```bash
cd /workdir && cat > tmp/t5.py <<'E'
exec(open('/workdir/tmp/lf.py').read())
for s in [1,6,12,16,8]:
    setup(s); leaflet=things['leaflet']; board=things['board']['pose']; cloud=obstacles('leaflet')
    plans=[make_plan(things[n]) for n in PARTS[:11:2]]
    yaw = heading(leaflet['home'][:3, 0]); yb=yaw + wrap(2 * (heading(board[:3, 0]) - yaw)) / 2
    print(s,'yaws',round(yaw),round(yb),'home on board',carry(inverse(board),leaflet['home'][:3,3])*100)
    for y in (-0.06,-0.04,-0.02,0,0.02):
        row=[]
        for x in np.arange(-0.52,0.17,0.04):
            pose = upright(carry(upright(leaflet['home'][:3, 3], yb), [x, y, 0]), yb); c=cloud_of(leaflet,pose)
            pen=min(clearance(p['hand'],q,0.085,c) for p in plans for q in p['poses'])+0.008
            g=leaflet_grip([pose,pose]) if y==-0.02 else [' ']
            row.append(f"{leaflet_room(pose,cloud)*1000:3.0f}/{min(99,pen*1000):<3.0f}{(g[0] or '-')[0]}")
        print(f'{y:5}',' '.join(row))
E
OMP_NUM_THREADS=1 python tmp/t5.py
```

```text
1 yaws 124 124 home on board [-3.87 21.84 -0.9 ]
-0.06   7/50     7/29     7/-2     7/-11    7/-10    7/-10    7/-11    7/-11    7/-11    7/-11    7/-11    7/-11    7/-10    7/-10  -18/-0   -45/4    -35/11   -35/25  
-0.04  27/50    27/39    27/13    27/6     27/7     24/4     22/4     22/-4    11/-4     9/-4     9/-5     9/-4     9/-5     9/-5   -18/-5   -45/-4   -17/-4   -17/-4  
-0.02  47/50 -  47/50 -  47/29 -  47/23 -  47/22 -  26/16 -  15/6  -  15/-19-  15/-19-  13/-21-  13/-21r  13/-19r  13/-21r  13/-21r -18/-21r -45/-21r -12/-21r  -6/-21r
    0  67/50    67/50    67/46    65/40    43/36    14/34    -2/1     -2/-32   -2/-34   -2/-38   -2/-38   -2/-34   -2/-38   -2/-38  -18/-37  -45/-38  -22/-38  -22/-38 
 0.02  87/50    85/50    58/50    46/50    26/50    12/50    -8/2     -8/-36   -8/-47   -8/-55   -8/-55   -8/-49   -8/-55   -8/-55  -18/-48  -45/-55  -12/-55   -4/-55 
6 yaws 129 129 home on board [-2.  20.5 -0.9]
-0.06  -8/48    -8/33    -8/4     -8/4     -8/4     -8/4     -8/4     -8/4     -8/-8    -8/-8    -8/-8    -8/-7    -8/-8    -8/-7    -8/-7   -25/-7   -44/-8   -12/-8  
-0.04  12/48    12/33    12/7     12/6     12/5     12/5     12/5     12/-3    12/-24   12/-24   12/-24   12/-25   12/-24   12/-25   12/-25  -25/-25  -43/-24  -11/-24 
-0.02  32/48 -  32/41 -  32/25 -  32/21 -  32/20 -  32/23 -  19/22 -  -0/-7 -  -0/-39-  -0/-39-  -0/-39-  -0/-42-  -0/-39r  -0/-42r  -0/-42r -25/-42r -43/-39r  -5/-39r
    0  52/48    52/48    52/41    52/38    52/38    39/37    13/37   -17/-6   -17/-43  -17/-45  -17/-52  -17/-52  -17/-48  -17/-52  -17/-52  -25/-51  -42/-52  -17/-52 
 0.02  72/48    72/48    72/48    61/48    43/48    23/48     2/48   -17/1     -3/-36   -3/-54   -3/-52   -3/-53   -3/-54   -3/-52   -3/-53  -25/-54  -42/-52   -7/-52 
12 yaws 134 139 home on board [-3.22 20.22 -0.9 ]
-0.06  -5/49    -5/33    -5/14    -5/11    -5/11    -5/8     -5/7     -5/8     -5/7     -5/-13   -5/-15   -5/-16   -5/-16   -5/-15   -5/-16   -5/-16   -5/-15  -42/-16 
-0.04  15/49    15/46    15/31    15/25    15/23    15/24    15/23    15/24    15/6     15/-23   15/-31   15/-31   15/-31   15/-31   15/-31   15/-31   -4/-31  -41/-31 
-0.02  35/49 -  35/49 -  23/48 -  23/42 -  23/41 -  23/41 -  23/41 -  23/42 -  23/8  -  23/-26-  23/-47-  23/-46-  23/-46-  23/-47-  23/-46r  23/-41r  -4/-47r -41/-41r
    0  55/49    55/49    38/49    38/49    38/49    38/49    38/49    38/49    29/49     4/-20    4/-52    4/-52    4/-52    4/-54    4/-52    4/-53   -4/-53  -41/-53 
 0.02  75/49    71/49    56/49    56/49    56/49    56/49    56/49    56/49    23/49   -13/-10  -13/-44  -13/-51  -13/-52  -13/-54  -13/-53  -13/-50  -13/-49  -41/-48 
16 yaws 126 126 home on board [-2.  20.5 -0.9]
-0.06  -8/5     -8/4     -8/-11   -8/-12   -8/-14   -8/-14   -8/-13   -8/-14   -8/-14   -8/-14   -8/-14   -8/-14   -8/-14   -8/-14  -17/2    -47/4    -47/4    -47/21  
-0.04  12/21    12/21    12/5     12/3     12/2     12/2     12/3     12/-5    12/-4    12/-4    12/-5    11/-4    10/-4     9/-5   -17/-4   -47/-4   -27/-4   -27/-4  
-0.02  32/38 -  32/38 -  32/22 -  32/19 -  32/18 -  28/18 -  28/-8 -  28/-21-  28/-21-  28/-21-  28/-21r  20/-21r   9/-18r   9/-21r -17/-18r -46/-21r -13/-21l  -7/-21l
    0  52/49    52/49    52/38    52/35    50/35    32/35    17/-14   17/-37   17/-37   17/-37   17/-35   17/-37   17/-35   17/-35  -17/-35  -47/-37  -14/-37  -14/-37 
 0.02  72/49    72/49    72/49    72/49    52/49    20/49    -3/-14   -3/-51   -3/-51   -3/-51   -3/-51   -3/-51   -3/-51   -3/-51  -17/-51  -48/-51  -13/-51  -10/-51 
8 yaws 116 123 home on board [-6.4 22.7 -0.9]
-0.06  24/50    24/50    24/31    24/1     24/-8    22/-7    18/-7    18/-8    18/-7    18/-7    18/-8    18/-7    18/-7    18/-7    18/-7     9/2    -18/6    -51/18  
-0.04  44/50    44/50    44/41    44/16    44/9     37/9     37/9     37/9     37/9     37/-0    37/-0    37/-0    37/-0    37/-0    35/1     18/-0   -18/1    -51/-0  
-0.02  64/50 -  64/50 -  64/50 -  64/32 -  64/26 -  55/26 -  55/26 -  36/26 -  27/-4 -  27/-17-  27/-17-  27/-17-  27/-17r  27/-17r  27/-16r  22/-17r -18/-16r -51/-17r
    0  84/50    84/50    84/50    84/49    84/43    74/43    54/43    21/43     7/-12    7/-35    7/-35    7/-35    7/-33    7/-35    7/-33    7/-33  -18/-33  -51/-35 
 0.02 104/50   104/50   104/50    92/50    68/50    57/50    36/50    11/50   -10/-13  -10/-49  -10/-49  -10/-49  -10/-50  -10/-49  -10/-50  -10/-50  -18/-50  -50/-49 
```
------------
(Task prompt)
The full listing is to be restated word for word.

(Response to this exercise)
```bash
cd /workdir && cat > tmp/t5.py <<'E'
exec(open('/workdir/tmp/lf.py').read())
for s in [1,6,12,16,8]:
    setup(s); leaflet=things['leaflet']; board=things['board']['pose']; cloud=obstacles('leaflet')
    plans=[make_plan(things[n]) for n in PARTS[:11:2]]
    yaw = heading(leaflet['home'][:3, 0]); yb=yaw + wrap(2 * (heading(board[:3, 0]) - yaw)) / 2
    print(s,'yaws',round(yaw),round(yb),'home on board',carry(inverse(board),leaflet['home'][:3,3])*100)
    for y in (-0.06,-0.04,-0.02,0,0.02):
        row=[]
        for x in np.arange(-0.52,0.17,0.04):
            pose = upright(carry(upright(leaflet['home'][:3, 3], yb), [x, y, 0]), yb); c=cloud_of(leaflet,pose)
            pen=min(clearance(p['hand'],q,0.085,c) for p in plans for q in p['poses'])+0.008
            g=leaflet_grip([pose,pose]) if y==-0.02 else [' ']
            row.append(f"{leaflet_room(pose,cloud)*1000:3.0f}/{min(99,pen*1000):<3.0f}{(g[0] or '-')[0]}")
        print(f'{y:5}',' '.join(row))
E
OMP_NUM_THREADS=1 python tmp/t5.py
```

```text
1 yaws 124 124 home on board [-3.87 21.84 -0.9 ]
-0.06   7/50     7/29     7/-2     7/-11    7/-10    7/-10    7/-11    7/-11    7/-11    7/-11    7/-11    7/-11    7/-10    7/-10  -18/-0   -45/4    -35/11   -35/25  
-0.04  27/50    27/39    27/13    27/6     27/7     24/4     22/4     22/-4    11/-4     9/-4     9/-5     9/-4     9/-5     9/-5   -18/-5   -45/-4   -17/-4   -17/-4  
-0.02  47/50 -  47/50 -  47/29 -  47/23 -  47/22 -  26/16 -  15/6  -  15/-19-  15/-19-  13/-21-  13/-21r  13/-19r  13/-21r  13/-21r -18/-21r -45/-21r -12/-21r  -6/-21r
    0  67/50    67/50    67/46    65/40    43/36    14/34    -2/1     -2/-32   -2/-34   -2/-38   -2/-38   -2/-34   -2/-38   -2/-38  -18/-37  -45/-38  -22/-38  -22/-38 
 0.02  87/50    85/50    58/50    46/50    26/50    12/50    -8/2     -8/-36   -8/-47   -8/-55   -8/-55   -8/-49   -8/-55   -8/-55  -18/-48  -45/-55  -12/-55   -4/-55 
6 yaws 129 129 home on board [-2.  20.5 -0.9]
-0.06  -8/48    -8/33    -8/4     -8/4     -8/4     -8/4     -8/4     -8/4     -8/-8    -8/-8    -8/-8    -8/-7    -8/-8    -8/-7    -8/-7   -25/-7   -44/-8   -12/-8  
-0.04  12/48    12/33    12/7     12/6     12/5     12/5     12/5     12/-3    12/-24   12/-24   12/-24   12/-25   12/-24   12/-25   12/-25  -25/-25  -43/-24  -11/-24 
-0.02  32/48 -  32/41 -  32/25 -  32/21 -  32/20 -  32/23 -  19/22 -  -0/-7 -  -0/-39-  -0/-39-  -0/-39-  -0/-42-  -0/-39r  -0/-42r  -0/-42r -25/-42r -43/-39r  -5/-39r
    0  52/48    52/48    52/41    52/38    52/38    39/37    13/37   -17/-6   -17/-43  -17/-45  -17/-52  -17/-52  -17/-48  -17/-52  -17/-52  -25/-51  -42/-52  -17/-52 
 0.02  72/48    72/48    72/48    61/48    43/48    23/48     2/48   -17/1     -3/-36   -3/-54   -3/-52   -3/-53   -3/-54   -3/-52   -3/-53  -25/-54  -42/-52   -7/-52 
12 yaws 134 139 home on board [-3.22 20.22 -0.9 ]
-0.06  -5/49    -5/33    -5/14    -5/11    -5/11    -5/8     -5/7     -5/8     -5/7     -5/-13   -5/-15   -5/-16   -5/-16   -5/-15   -5/-16   -5/-16   -5/-15  -42/-16 
-0.04  15/49    15/46    15/31    15/25    15/23    15/24    15/23    15/24    15/6     15/-23   15/-31   15/-31   15/-31   15/-31   15/-31   15/-31   -4/-31  -41/-31 
-0.02  35/49 -  35/49 -  23/48 -  23/42 -  23/41 -  23/41 -  23/41 -  23/42 -  23/8  -  23/-26-  23/-47-  23/-46-  23/-46-  23/-47-  23/-46r  23/-41r  -4/-47r -41/-41r
    0  55/49    55/49    38/49    38/49    38/49    38/49    38/49    38/49    29/49     4/-20    4/-52    4/-52    4/-52    4/-54    4/-52    4/-53   -4/-53  -41/-53 
 0.02  75/49    71/49    56/49    56/49    56/49    56/49    56/49    56/49    23/49   -13/-10  -13/-44  -13/-51  -13/-52  -13/-54  -13/-53  -13/-50  -13/-49  -41/-48 
16 yaws 126 126 home on board [-2.  20.5 -0.9]
-0.06  -8/5     -8/4     -8/-11   -8/-12   -8/-14   -8/-14   -8/-13   -8/-14   -8/-14   -8/-14   -8/-14   -8/-14   -8/-14   -8/-14  -17/2    -47/4    -47/4    -47/21  
-0.04  12/21    12/21    12/5     12/3     12/2     12/2     12/3     12/-5    12/-4    12/-4    12/-5    11/-4    10/-4     9/-5   -17/-4   -47/-4   -27/-4   -27/-4  
-0.02  32/38 -  32/38 -  32/22 -  32/19 -  32/18 -  28/18 -  28/-8 -  28/-21-  28/-21-  28/-21-  28/-21r  20/-21r   9/-18r   9/-21r -17/-18r -46/-21r -13/-21l  -7/-21l
    0  52/49    52/49    52/38    52/35    50/35    32/35    17/-14   17/-37   17/-37   17/-37   17/-35   17/-37   17/-35   17/-35  -17/-35  -47/-37  -14/-37  -14/-37 
 0.02  72/49    72/49    72/49    72/49    52/49    20/49    -3/-14   -3/-51   -3/-51   -3/-51   -3/-51   -3/-51   -3/-51   -3/-51  -17/-51  -48/-51  -13/-51  -10/-51 
8 yaws 116 123 home on board [-6.4 22.7 -0.9]
-0.06  24/50    24/50    24/31    24/1     24/-8    22/-7    18/-7    18/-8    18/-7    18/-7    18/-8    18/-7    18/-7    18/-7    18/-7     9/2    -18/6    -51/18  
-0.04  44/50    44/50    44/41    44/16    44/9     37/9     37/9     37/9     37/9     37/-0    37/-0    37/-0    37/-0    37/-0    35/1     18/-0   -18/1    -51/-0  
-0.02  64/50 -  64/50 -  64/50 -  64/32 -  64/26 -  55/26 -  55/26 -  36/26 -  27/-4 -  27/-17-  27/-17-  27/-17-  27/-17r  27/-17r  27/-16r  22/-17r -18/-16r -51/-17r
    0  84/50    84/50    84/50    84/49    84/43    74/43    54/43    21/43     7/-12    7/-35    7/-35    7/-35    7/-33    7/-35    7/-33    7/-33  -18/-33  -51/-35 
 0.02 104/50   104/50   104/50    92/50    68/50    57/50    36/50    11/50   -10/-13  -10/-49  -10/-49  -10/-49  -10/-50  -10/-49  -10/-50  -10/-50  -18/-50  -50/-49 
```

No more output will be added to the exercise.